I've been fighting a bit of a cold on and off for the past couple of weeks, and so I took most of the day to rest and recover and to check a couple of assumptions in our model. But before we get ahead of ourselves, let's look at what we have to work with on a relatively light polling day:



Colorado actually hadn't been polled all that much over the past two weeks or so, so the new PPP poll, giving Obama a 10-point lead there, is a pretty big deal. Note particularly the distinctly large sample size in this poll -- more than 1300 people.

As has been true for most of the post-convention period, Barack Obama appears to have a structural edge in the Electoral College. Colorado is a big part of that. Presently, we are showing a lead for Obama of about 6.5 points in the national popular vote (our model assumes the race will tighten a bit, so we're expecting that number to fall to 5.4 points by Election Day). But if you look at our current estimates in the individual states, you'll see that we have Obama ahead by at least 8 points in all of the Kerry states, plus the Gore add-ons of Iowa and New Mexico, plus Colorado, plus Virginia.
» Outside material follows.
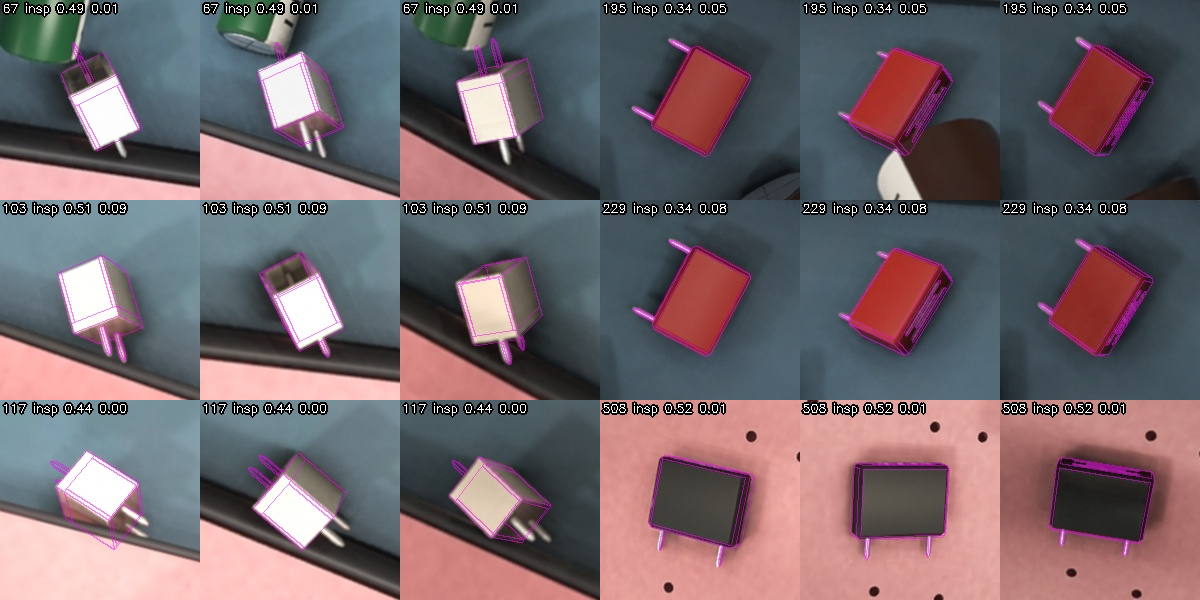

Collectively, those states are worth 286 electoral votes -- well more than Obama needs to win. So while McCain has something like a 6-7 point deficit to make up in the popular vote, the gap is more like 8 points in any set of states that would give him a winning electoral combination.

McCain has a somewhat gentler hill to climb in Nevada, where Mason-Dixon now has him trailing Obama by 2, but this too is a pretty good result for Obama, as Mason-Dixon had shown McCain with a 7-point lead in August.

If you try really hard -- and Matt Drudge is doing his best -- I suppose you can perceive some good news for McCain in the tracking polls, as McCain gained ground in Gallup, Rasmussen and Hotline/Diageo. He lost ground, however, in the Zogby and Research 2000 polls, and there may be a bit of reversion to the mean at work, as Gallup and Hotline had been toward the high end of Obama's range before.

Finally, as for the work I did on the model, what I looked at today is the relationship between state and national polling thus far in this election. It turns out that the state polls have hewed a bit closer to the national polls than I had been assuming before; the battleground states remain in roughly the same relationship to one another as the national polls bob up and down. More detail on this later, but the upshot is that the margins of error in individual states are smaller than I had been assuming; that's why a lot of the blue states look a little bluer, and the red states a little redder, than they did yesterday. This change is slightly favorable to Barack Obama on balance, as it means that the electoral college advantage that I described a moment ago is a bit more potent than I'd thought.